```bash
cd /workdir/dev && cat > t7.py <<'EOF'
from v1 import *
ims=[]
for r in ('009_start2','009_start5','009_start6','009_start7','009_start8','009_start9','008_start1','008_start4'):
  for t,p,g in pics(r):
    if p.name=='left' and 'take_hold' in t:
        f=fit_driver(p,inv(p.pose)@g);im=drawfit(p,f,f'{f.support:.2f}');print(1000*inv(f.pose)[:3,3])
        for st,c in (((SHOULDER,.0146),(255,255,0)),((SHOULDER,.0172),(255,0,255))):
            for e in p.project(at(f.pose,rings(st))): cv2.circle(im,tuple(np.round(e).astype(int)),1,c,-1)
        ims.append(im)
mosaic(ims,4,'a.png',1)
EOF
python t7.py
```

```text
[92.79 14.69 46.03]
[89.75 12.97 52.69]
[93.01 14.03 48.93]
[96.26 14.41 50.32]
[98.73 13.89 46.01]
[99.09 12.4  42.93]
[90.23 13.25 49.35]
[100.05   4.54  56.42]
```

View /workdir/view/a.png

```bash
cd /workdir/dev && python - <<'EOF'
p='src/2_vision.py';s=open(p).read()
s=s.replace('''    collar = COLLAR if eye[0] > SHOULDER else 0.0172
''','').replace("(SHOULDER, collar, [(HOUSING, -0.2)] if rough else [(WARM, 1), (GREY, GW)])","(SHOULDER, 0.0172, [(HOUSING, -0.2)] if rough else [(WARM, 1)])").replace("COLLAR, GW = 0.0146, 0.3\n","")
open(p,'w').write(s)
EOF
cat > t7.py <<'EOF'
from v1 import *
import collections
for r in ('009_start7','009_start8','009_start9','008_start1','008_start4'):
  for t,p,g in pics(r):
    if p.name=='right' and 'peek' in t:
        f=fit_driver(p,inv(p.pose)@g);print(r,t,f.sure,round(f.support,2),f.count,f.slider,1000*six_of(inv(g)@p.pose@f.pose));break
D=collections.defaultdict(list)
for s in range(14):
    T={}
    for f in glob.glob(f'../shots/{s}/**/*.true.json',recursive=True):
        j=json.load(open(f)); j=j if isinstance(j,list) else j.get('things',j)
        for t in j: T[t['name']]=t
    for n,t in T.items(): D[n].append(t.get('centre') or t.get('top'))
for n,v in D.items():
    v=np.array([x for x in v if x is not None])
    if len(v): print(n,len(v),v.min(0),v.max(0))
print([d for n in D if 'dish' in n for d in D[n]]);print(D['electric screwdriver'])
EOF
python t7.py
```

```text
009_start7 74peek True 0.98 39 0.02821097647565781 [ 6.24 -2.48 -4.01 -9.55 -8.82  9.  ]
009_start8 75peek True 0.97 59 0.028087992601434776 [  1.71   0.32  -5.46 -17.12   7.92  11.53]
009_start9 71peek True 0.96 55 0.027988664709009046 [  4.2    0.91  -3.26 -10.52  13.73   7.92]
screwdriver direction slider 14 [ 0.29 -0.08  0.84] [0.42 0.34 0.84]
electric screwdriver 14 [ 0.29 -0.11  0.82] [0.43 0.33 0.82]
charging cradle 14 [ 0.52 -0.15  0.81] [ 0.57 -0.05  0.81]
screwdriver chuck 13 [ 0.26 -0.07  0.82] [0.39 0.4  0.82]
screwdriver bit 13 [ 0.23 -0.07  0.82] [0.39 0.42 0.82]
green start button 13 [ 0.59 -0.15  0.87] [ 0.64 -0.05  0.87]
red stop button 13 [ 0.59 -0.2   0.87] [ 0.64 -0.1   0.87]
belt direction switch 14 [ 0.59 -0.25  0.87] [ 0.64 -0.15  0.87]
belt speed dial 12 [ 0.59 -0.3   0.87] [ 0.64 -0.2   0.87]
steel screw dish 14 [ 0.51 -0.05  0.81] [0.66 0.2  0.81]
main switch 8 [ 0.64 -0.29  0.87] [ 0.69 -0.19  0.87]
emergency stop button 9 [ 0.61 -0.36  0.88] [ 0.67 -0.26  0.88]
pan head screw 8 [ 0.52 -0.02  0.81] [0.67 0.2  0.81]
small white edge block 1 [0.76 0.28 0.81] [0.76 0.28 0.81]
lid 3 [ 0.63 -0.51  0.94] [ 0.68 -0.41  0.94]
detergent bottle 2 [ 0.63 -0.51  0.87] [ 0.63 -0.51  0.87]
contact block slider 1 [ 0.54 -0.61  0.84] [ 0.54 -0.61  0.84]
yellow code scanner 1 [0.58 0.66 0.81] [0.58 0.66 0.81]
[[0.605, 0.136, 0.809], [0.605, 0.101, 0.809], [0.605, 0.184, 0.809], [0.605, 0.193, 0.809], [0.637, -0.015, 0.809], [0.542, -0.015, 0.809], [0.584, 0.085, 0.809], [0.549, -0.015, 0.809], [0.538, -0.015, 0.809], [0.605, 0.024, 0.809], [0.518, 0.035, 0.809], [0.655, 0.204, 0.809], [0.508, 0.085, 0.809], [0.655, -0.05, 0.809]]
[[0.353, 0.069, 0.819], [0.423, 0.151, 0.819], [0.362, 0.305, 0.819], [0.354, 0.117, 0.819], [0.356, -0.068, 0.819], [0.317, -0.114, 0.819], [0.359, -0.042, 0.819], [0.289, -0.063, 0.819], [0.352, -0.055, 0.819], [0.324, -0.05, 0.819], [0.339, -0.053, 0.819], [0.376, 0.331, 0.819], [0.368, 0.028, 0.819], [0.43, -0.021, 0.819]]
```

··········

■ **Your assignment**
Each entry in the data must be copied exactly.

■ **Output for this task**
```bash
cd /workdir/dev && cat > t7.py <<'EOF'
from v1 import *
ims=[]
for r in ('009_start2','009_start5','009_start6','009_start7','009_start8','009_start9','008_start1','008_start4'):
  for t,p,g in pics(r):
    if p.name=='left' and 'take_hold' in t:
        f=fit_driver(p,inv(p.pose)@g);im=drawfit(p,f,f'{f.support:.2f}');print(1000*inv(f.pose)[:3,3])
        for st,c in (((SHOULDER,.0146),(255,255,0)),((SHOULDER,.0172),(255,0,255))):
            for e in p.project(at(f.pose,rings(st))): cv2.circle(im,tuple(np.round(e).astype(int)),1,c,-1)
        ims.append(im)
mosaic(ims,4,'a.png',1)
EOF
python t7.py
```

```text
[92.79 14.69 46.03]
[89.75 12.97 52.69]
[93.01 14.03 48.93]
[96.26 14.41 50.32]
[98.73 13.89 46.01]
[99.09 12.4  42.93]
[90.23 13.25 49.35]
[100.05   4.54  56.42]
```

View /workdir/view/a.png

```bash
cd /workdir/dev && python - <<'EOF'
p='src/2_vision.py';s=open(p).read()
s=s.replace('''    collar = COLLAR if eye[0] > SHOULDER else 0.0172
''','').replace("(SHOULDER, collar, [(HOUSING, -0.2)] if rough else [(WARM, 1), (GREY, GW)])","(SHOULDER, 0.0172, [(HOUSING, -0.2)] if rough else [(WARM, 1)])").replace("COLLAR, GW = 0.0146, 0.3\n","")
open(p,'w').write(s)
EOF
cat > t7.py <<'EOF'
from v1 import *
import collections
for r in ('009_start7','009_start8','009_start9','008_start1','008_start4'):
  for t,p,g in pics(r):
    if p.name=='right' and 'peek' in t:
        f=fit_driver(p,inv(p.pose)@g);print(r,t,f.sure,round(f.support,2),f.count,f.slider,1000*six_of(inv(g)@p.pose@f.pose));break
D=collections.defaultdict(list)
for s in range(14):
    T={}
    for f in glob.glob(f'../shots/{s}/**/*.true.json',recursive=True):
        j=json.load(open(f)); j=j if isinstance(j,list) else j.get('things',j)
        for t in j: T[t['name']]=t
    for n,t in T.items(): D[n].append(t.get('centre') or t.get('top'))
for n,v in D.items():
    v=np.array([x for x in v if x is not None])
    if len(v): print(n,len(v),v.min(0),v.max(0))
print([d for n in D if 'dish' in n for d in D[n]]);print(D['electric screwdriver'])
EOF
python t7.py
```

```text
009_start7 74peek True 0.98 39 0.02821097647565781 [ 6.24 -2.48 -4.01 -9.55 -8.82  9.  ]
009_start8 75peek True 0.97 59 0.028087992601434776 [  1.71   0.32  -5.46 -17.12   7.92  11.53]
009_start9 71peek True 0.96 55 0.027988664709009046 [  4.2    0.91  -3.26 -10.52  13.73   7.92]
screwdriver direction slider 14 [ 0.29 -0.08  0.84] [0.42 0.34 0.84]
electric screwdriver 14 [ 0.29 -0.11  0.82] [0.43 0.33 0.82]
charging cradle 14 [ 0.52 -0.15  0.81] [ 0.57 -0.05  0.81]
screwdriver chuck 13 [ 0.26 -0.07  0.82] [0.39 0.4  0.82]
screwdriver bit 13 [ 0.23 -0.07  0.82] [0.39 0.42 0.82]
green start button 13 [ 0.59 -0.15  0.87] [ 0.64 -0.05  0.87]
red stop button 13 [ 0.59 -0.2   0.87] [ 0.64 -0.1   0.87]
belt direction switch 14 [ 0.59 -0.25  0.87] [ 0.64 -0.15  0.87]
belt speed dial 12 [ 0.59 -0.3   0.87] [ 0.64 -0.2   0.87]
steel screw dish 14 [ 0.51 -0.05  0.81] [0.66 0.2  0.81]
main switch 8 [ 0.64 -0.29  0.87] [ 0.69 -0.19  0.87]
emergency stop button 9 [ 0.61 -0.36  0.88] [ 0.67 -0.26  0.88]
pan head screw 8 [ 0.52 -0.02  0.81] [0.67 0.2  0.81]
small white edge block 1 [0.76 0.28 0.81] [0.76 0.28 0.81]
lid 3 [ 0.63 -0.51  0.94] [ 0.68 -0.41  0.94]
detergent bottle 2 [ 0.63 -0.51  0.87] [ 0.63 -0.51  0.87]
contact block slider 1 [ 0.54 -0.61  0.84] [ 0.54 -0.61  0.84]
yellow code scanner 1 [0.58 0.66 0.81] [0.58 0.66 0.81]
[[0.605, 0.136, 0.809], [0.605, 0.101, 0.809], [0.605, 0.184, 0.809], [0.605, 0.193, 0.809], [0.637, -0.015, 0.809], [0.542, -0.015, 0.809], [0.584, 0.085, 0.809], [0.549, -0.015, 0.809], [0.538, -0.015, 0.809], [0.605, 0.024, 0.809], [0.518, 0.035, 0.809], [0.655, 0.204, 0.809], [0.508, 0.085, 0.809], [0.655, -0.05, 0.809]]
[[0.353, 0.069, 0.819], [0.423, 0.151, 0.819], [0.362, 0.305, 0.819], [0.354, 0.117, 0.819], [0.356, -0.068, 0.819], [0.317, -0.114, 0.819], [0.359, -0.042, 0.819], [0.289, -0.063, 0.819], [0.352, -0.055, 0.819], [0.324, -0.05, 0.819], [0.339, -0.053, 0.819], [0.376, 0.331, 0.819], [0.368, 0.028, 0.819], [0.43, -0.021, 0.819]]
```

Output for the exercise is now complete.